The Gibson lab had a blast at the Southeastern Population Ecology and Evolutionary Genetics Conference at Clemson this weekend! Big congratulations to Emily and Anna for presenting awesome posters on their work.
The Gibson lab achieved Gold Level Certification as part of UVA’s Green Lab’s Sustainability Program!! We’re one of only four labs on campus to have achieved Gold, the highest level of the program. Thanks in particular to our Green Leader Anne Janisch for spearheading this effort!
3rd-year undergraduate and media queen Emily Tillet was featured in a recent video ad for the University of Virginia, “a place of near-infinite possibility!” Look for her at second 51.
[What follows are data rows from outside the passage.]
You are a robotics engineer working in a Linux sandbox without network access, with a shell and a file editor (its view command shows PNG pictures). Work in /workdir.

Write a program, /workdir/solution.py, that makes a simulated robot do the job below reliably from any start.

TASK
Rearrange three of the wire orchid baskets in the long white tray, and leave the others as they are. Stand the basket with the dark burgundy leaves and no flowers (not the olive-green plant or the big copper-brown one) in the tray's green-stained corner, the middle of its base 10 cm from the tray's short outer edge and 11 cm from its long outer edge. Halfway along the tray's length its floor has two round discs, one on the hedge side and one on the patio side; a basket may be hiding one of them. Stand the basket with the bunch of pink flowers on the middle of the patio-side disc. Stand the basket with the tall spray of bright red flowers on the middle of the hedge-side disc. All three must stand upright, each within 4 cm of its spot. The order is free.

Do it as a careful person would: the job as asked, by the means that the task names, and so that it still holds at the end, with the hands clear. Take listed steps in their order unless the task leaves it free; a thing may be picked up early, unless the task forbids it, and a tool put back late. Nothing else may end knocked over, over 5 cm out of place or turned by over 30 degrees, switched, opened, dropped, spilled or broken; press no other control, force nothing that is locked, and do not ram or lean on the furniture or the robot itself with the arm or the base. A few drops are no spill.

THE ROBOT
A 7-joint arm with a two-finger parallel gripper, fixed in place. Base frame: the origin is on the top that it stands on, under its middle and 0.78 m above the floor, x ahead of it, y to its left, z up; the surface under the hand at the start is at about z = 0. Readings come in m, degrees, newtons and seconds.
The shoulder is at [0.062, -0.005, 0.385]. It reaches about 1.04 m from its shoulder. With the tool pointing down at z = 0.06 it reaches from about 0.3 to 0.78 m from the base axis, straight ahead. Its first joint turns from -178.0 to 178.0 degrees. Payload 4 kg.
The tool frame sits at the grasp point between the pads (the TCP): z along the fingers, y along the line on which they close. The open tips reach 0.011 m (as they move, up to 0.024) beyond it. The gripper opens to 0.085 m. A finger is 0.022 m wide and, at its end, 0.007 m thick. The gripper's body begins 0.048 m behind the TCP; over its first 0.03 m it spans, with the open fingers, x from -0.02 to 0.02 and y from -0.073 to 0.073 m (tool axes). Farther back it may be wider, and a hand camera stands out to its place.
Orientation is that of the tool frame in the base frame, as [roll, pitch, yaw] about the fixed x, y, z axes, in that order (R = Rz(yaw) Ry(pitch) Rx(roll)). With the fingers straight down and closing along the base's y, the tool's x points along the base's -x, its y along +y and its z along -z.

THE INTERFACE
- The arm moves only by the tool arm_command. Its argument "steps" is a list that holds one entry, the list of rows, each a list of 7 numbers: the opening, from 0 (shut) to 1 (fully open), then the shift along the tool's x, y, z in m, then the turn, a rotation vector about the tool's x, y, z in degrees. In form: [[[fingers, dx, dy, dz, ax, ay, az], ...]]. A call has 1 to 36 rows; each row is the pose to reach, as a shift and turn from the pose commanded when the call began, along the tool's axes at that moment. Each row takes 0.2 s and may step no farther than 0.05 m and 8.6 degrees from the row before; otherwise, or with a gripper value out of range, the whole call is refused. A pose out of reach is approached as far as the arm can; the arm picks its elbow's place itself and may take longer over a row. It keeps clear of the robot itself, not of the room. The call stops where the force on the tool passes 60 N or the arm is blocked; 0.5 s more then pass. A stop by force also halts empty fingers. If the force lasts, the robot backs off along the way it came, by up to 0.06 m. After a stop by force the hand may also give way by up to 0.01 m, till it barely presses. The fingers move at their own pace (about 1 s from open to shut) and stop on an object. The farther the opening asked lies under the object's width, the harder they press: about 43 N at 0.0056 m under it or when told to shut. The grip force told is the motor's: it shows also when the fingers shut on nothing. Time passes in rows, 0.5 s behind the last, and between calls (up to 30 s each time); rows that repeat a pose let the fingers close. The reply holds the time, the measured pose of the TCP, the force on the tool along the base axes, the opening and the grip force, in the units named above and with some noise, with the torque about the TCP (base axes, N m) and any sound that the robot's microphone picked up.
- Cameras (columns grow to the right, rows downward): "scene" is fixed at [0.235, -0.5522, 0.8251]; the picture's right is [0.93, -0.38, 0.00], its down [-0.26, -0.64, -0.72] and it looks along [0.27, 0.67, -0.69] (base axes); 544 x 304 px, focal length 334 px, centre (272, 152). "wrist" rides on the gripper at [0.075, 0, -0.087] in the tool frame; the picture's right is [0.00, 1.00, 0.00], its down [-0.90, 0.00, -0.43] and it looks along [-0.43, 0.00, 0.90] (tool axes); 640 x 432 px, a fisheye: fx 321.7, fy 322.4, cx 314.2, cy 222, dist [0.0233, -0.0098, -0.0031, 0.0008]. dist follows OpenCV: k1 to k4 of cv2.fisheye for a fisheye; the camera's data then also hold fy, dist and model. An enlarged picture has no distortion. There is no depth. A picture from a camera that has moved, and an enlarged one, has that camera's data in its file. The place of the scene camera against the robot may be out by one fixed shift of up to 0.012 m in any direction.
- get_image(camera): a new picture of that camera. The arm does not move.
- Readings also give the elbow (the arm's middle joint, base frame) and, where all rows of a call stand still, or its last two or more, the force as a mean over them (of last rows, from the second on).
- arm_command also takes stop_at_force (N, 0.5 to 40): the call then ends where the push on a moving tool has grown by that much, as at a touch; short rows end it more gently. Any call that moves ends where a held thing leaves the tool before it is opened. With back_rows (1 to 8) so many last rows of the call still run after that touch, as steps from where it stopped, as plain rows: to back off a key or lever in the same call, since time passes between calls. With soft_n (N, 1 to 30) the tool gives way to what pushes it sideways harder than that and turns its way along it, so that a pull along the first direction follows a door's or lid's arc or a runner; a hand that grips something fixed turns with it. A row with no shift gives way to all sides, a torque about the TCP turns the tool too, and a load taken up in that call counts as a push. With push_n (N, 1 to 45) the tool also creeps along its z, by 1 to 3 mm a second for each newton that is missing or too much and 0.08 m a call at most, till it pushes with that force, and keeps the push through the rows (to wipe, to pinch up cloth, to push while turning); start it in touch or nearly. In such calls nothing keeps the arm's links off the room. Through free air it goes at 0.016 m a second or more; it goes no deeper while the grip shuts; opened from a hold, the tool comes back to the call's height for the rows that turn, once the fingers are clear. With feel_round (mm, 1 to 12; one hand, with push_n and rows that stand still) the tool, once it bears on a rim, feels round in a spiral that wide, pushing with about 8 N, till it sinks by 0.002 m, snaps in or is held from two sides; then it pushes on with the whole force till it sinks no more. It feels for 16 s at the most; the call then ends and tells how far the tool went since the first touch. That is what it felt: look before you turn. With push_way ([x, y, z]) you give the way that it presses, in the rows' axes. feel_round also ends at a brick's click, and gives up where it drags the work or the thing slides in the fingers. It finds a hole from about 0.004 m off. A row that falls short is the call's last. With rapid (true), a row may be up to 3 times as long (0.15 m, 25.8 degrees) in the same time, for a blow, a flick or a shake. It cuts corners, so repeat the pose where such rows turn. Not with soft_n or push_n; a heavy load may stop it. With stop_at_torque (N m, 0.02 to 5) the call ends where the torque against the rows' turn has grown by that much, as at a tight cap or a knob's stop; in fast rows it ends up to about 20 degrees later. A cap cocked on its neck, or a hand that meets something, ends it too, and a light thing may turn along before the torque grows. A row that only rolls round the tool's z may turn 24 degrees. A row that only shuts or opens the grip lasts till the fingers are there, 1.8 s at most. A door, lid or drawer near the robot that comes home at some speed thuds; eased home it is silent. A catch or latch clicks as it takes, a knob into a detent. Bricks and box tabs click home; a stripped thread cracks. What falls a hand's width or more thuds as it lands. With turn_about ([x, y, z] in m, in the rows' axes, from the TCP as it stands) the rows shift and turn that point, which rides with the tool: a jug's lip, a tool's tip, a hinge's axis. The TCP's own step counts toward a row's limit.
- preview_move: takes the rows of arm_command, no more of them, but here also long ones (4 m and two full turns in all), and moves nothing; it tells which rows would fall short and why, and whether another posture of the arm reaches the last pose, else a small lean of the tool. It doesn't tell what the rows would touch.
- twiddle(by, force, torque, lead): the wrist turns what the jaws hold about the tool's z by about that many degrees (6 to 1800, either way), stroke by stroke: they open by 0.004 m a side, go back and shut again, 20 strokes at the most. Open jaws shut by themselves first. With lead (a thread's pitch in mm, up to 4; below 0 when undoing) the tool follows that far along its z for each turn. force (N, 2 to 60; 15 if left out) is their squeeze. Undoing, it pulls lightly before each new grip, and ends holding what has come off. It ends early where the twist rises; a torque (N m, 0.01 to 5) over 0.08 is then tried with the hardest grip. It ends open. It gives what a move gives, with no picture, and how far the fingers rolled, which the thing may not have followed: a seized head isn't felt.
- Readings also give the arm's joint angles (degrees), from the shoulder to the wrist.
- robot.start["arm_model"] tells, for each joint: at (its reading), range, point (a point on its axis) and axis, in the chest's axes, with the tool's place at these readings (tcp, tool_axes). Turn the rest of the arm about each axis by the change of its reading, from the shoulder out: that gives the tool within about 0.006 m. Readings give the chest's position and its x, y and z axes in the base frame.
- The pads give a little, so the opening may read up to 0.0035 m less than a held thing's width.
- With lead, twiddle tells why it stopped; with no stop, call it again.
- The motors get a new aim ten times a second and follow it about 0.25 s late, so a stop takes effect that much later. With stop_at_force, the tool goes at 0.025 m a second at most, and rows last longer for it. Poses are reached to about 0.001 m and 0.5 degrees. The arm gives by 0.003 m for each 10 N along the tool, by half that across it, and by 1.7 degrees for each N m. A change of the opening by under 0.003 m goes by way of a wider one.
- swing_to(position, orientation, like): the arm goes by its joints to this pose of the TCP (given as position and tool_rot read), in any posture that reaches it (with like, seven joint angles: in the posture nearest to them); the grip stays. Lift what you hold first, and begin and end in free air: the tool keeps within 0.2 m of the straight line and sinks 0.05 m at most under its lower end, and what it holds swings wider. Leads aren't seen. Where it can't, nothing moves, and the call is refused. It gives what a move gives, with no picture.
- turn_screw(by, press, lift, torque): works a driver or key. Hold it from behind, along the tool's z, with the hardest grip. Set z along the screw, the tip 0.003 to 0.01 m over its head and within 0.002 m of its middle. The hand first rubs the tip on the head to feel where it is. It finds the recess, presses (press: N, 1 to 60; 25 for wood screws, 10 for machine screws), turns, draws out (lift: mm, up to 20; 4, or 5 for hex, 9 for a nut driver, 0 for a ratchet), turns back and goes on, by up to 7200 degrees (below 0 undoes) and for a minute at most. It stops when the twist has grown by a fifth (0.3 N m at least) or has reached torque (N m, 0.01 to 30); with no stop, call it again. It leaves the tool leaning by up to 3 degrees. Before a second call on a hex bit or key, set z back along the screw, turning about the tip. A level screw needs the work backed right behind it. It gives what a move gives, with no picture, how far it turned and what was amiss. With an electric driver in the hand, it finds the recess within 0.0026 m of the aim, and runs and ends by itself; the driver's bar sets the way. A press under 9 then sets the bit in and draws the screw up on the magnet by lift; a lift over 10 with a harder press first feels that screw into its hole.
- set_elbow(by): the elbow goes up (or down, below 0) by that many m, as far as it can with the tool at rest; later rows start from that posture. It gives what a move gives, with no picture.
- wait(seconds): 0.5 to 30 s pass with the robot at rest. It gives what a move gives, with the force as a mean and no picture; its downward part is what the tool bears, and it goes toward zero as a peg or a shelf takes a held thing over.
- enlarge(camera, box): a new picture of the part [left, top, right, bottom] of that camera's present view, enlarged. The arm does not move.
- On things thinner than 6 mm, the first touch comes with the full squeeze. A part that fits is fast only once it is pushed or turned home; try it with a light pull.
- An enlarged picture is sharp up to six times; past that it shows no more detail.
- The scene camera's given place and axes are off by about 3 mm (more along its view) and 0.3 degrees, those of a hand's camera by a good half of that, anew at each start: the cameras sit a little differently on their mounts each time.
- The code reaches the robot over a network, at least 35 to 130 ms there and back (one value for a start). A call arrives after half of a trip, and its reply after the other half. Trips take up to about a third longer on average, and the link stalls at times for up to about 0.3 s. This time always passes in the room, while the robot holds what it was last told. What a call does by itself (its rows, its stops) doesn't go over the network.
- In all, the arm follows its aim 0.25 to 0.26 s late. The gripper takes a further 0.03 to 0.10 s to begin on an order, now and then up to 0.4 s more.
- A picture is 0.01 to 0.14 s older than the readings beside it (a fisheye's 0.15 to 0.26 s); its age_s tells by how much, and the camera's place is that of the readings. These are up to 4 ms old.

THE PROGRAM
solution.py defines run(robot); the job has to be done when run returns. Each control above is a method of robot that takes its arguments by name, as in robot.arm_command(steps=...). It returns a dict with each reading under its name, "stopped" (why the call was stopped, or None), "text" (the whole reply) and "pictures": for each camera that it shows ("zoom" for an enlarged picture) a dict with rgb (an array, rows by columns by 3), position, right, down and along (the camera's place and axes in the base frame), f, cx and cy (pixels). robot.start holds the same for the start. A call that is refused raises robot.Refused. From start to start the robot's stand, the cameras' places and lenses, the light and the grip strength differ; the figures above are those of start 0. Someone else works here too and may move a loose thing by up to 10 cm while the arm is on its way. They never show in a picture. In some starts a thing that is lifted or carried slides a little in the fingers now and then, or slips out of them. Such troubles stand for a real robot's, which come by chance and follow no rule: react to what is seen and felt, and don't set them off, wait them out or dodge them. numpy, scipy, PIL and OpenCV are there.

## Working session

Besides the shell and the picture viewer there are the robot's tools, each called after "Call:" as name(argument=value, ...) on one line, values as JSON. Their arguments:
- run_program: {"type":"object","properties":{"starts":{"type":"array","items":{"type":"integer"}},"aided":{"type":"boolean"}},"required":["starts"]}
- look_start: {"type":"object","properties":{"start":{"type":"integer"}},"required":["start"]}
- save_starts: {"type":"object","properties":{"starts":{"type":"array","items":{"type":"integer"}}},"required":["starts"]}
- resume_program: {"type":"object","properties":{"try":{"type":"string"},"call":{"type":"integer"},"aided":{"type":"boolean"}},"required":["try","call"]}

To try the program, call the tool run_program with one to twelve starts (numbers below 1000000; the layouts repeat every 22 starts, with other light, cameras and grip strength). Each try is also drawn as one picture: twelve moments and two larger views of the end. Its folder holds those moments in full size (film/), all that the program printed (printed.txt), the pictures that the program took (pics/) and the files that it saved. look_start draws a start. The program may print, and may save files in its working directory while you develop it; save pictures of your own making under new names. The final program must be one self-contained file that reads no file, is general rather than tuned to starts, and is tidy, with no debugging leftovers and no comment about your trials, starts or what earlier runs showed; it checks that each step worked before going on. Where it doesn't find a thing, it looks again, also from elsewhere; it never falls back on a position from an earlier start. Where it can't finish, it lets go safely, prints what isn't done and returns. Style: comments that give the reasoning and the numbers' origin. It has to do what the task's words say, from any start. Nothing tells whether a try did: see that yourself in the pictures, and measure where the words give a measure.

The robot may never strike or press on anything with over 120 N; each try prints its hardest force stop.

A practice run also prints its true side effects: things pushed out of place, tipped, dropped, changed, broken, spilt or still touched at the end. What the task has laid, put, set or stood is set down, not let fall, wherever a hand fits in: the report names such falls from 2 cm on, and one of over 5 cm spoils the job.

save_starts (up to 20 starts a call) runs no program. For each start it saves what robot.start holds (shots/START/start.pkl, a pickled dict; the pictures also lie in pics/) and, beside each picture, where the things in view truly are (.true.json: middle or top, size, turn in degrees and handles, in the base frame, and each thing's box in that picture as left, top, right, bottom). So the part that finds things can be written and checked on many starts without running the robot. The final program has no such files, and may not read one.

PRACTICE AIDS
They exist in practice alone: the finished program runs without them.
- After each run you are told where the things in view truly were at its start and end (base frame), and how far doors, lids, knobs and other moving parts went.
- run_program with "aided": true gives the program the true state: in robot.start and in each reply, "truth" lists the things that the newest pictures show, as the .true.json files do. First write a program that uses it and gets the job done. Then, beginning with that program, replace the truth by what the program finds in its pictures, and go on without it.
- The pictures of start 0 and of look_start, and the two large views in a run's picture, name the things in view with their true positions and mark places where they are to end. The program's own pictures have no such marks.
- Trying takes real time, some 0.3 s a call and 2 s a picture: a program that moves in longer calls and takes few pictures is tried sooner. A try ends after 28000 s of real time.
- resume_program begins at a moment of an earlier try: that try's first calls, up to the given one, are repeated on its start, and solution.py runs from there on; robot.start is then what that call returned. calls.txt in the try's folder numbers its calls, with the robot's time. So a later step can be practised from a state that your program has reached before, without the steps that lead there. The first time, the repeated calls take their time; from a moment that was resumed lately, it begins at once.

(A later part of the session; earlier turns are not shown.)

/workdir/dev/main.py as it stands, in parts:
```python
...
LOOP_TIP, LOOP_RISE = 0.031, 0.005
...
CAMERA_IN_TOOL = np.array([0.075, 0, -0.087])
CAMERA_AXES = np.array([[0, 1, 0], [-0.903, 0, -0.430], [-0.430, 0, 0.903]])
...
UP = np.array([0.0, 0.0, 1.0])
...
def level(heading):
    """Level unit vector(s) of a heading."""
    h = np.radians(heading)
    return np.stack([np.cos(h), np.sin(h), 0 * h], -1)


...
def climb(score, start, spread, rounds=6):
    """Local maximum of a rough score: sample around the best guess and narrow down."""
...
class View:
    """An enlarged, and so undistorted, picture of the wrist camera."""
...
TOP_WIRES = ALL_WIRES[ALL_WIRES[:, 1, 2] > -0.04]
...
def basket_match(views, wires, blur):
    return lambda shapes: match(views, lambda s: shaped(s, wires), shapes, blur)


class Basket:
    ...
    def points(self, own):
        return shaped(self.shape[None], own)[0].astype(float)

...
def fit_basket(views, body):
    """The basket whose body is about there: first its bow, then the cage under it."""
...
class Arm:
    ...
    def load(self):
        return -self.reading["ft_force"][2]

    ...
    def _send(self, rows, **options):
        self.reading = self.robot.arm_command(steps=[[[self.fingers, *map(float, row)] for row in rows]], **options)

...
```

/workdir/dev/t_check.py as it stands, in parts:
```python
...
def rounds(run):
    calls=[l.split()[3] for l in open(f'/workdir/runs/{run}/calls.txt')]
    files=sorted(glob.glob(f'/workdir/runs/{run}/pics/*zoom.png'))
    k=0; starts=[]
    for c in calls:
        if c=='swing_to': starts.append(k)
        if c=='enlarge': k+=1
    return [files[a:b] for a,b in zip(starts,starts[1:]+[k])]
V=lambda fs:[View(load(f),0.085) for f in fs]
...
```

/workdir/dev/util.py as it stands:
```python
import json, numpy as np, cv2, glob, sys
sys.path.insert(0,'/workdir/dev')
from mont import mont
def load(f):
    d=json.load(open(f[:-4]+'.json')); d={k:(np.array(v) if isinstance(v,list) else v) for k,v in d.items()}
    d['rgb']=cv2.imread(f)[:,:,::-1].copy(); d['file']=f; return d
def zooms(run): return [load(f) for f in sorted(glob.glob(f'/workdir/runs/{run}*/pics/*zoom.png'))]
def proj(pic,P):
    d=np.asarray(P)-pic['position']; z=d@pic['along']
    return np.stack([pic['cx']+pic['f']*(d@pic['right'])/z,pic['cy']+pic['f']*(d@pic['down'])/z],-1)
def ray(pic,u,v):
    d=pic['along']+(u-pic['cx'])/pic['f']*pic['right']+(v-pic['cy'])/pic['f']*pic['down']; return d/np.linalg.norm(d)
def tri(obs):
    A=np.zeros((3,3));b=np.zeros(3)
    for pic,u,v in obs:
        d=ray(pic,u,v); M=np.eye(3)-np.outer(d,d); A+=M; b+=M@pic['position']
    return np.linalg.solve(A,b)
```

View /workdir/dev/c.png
2nd-year undergraduate Sophie Wong was featured in UVA Today! Sophie has contributed to an awesome science and outreach project on the role of bison in prairie restoration in South Dakota. The project is led by a a team of undergraduates and Global Development Studies professor David Edmunds. Read more here: https://news.virginia.edu/content/where-bison-roam-native-plants-may-flourish
Simran got accepted to the Population Biology of Infectious Diseases REU program at the University of Georgia http://reu.ecology.uga.edu/ – congratulations Simran! Then she’s headed off to study abroad in Salamanca. So many exciting moves!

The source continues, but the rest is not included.